It's easy to get weary of politics in a presidential election year, but as a mother I feel like there’s too much on the line. I'm looking forward to getting together next week with a politically diverse group of mothers (in a book club that's discussing politics instead of a book for this month). One of those mothers directed me to this page of The Economist web site for some fairly in-depth and yet reasonably succinct (and skeptical) analysis of the candidates' competing platforms. You can click on items in the blue box on the left to read analysis of the candidates positions on everything from health care and the economy to Iraq and Afghanistan. I haven’t found time to get through all of it, but I plan to keep reading it in spurts. And I’ll keep listening to all the political news and analysis on National Public Radio, through my computer, as I clean up the kitchen late at night.

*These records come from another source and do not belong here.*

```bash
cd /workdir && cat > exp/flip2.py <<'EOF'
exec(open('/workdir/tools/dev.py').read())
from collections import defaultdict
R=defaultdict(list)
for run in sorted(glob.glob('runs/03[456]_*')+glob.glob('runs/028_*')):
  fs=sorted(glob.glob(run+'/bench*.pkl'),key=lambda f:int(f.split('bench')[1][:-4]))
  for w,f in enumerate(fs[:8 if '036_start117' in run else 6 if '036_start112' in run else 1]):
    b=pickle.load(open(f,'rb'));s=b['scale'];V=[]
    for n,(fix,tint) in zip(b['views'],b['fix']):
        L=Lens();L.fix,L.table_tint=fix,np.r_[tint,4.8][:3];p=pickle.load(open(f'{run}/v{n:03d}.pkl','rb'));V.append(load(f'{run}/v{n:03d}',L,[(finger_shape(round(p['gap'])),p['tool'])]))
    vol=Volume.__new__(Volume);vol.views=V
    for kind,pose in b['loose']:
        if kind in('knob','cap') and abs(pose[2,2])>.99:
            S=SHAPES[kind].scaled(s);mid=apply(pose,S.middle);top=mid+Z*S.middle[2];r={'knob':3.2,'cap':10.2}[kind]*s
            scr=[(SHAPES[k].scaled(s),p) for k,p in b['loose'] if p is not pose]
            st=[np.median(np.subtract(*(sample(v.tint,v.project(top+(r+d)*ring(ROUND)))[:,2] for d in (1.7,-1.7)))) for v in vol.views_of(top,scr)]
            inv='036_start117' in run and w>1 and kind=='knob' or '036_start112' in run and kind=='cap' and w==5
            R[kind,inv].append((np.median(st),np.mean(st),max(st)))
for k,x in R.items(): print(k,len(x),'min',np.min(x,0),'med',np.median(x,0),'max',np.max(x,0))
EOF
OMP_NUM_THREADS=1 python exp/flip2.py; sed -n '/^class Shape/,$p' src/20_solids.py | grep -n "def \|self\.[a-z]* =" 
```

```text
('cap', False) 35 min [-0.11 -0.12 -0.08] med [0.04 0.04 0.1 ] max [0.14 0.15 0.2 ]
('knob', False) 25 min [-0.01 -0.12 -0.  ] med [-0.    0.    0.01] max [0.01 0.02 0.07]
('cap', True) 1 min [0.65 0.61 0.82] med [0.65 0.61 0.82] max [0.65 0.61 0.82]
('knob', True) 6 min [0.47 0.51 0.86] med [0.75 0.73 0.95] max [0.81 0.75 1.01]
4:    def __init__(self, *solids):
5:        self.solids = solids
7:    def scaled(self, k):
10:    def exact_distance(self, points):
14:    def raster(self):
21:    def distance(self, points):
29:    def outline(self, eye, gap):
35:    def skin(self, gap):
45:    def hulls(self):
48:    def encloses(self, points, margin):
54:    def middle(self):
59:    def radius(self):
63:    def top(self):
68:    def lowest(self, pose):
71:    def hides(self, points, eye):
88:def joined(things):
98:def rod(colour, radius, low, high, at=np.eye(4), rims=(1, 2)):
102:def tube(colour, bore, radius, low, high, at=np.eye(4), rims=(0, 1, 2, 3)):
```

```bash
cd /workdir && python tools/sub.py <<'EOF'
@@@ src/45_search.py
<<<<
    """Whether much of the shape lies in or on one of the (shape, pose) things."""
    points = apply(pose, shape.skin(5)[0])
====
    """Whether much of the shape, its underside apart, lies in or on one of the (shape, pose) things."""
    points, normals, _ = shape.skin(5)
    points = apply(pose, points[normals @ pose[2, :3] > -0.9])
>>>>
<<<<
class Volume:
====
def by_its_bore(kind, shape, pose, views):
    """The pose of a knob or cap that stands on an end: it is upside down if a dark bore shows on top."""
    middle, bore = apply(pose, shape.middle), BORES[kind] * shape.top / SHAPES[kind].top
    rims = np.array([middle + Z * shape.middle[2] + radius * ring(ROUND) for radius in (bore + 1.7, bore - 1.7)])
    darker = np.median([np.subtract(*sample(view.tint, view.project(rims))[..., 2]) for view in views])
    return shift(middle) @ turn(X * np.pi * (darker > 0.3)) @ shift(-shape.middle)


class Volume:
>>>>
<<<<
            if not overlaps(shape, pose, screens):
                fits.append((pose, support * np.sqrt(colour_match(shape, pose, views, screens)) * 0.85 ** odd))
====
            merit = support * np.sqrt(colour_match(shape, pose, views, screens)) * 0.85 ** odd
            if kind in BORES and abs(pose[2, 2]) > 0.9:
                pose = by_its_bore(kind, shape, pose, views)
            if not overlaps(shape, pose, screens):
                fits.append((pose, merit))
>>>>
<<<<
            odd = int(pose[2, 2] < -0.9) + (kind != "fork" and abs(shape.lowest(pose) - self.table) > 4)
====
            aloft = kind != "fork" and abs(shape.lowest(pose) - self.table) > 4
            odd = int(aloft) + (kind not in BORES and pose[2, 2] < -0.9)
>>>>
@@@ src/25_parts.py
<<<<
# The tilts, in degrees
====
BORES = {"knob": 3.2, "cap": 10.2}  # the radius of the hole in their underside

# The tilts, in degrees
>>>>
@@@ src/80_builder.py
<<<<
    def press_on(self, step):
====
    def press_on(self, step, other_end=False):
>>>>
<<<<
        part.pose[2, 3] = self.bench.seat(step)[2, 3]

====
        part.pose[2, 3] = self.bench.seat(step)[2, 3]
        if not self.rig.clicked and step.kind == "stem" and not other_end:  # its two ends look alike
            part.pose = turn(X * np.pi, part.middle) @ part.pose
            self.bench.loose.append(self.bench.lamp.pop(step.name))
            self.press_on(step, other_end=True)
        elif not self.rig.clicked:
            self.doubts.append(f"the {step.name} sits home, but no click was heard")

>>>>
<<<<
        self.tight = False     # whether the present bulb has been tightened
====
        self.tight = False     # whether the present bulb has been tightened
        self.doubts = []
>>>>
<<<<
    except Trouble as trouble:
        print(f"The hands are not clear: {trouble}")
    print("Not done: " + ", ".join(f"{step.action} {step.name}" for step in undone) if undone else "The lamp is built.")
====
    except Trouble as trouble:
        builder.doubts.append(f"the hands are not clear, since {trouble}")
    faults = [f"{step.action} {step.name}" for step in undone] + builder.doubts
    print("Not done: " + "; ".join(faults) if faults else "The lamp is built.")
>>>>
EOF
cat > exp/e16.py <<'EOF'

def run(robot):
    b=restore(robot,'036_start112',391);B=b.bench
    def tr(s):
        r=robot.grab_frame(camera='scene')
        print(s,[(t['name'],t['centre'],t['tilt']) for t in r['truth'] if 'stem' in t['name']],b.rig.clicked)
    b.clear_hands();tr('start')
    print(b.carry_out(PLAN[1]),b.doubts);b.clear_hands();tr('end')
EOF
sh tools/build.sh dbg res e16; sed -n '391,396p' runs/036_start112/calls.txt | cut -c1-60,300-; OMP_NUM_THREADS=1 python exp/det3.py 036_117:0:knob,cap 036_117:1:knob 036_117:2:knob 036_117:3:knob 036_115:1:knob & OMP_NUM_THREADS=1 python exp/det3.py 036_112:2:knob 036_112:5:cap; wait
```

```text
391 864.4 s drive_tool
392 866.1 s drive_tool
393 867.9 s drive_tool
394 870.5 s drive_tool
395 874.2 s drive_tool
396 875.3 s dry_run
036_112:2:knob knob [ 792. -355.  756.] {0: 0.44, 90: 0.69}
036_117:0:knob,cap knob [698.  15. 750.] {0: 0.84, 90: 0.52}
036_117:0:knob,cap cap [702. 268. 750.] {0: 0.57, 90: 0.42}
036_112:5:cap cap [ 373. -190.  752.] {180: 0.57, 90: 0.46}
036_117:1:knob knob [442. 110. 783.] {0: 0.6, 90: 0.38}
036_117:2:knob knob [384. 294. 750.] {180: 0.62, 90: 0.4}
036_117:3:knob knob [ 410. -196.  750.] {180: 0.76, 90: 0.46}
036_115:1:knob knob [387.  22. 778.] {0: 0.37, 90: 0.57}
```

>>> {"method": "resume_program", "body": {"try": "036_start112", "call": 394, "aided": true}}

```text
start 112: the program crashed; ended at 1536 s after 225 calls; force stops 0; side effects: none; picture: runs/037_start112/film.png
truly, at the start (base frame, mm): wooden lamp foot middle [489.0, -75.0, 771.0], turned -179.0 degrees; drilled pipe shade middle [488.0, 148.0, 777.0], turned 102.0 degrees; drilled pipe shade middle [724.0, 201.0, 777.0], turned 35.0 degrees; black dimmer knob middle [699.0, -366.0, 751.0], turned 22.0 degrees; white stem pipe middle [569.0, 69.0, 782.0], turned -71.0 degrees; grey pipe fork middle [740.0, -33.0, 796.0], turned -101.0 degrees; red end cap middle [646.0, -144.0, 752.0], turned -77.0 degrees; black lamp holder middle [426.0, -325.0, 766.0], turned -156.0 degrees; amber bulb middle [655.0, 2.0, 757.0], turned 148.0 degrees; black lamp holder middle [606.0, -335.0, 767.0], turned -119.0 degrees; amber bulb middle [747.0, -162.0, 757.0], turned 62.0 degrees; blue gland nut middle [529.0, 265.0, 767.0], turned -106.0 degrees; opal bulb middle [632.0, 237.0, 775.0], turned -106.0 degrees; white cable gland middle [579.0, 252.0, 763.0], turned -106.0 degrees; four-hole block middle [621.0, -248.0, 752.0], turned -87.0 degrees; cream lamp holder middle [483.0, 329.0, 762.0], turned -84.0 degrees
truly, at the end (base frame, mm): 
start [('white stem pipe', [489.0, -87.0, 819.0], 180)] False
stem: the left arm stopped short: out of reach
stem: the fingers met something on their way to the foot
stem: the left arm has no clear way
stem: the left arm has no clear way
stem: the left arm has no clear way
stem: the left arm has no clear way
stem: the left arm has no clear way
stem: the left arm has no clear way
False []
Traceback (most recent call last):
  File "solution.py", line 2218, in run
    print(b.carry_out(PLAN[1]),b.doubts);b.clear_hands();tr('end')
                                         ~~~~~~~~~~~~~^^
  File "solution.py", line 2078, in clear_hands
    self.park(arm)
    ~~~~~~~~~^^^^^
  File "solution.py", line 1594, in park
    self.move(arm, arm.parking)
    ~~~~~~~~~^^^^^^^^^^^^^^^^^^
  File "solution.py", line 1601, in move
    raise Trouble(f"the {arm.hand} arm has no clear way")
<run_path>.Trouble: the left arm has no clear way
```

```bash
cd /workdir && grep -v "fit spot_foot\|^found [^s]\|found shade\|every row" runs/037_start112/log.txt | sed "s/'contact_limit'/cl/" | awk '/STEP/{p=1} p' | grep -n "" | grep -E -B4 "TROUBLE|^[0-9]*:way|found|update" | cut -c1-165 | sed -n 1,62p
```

Somehow I’m still interested. And yet I can’t wait to get November 4 behind us. As a busy mom, I could stand to be a bit less politically preoccupied.

Where are you turning for election information? Or are you tuning out?

Sunday, October 12, 2008

Confessions of a Halloween slacker mom

Today’s Ledger-Enquirer includes a little pre-Halloween column about my quick descent from creative costume-making mom to sell-out, buy-it-at-the-dollar-store-and-be-done-with-it Halloween slacker mom.

I’m aspiring to get creative again next year – and I applaud you if you’ve got more ambitious plans. Here are a few web sites for the inspired costume creator in you.
(The last site with cardboard-box costume ideas has me scheming about making a sufficiently “cool” if totally cumbersome race car costume with Will next year. It probably won't happen.)

familyfun.com

Homemade Halloween costumes

Familycorner.com


Here's a photo of Will and Owen during a trial run of their Halloween costumes. I discovered that the hand-me-down frog is already too small for Owen, so we found hand-me-down dragon costume in the attic, which will make a better partner for a knight anyway.

Friday, October 10, 2008

We love ourselves

After a day in which Will had been alternately playful, whiney, boisterous and joyful (especially while frolicking with Rob in the front yard at dusk) he decided to cap things off with some unusually sweet bedtime talk.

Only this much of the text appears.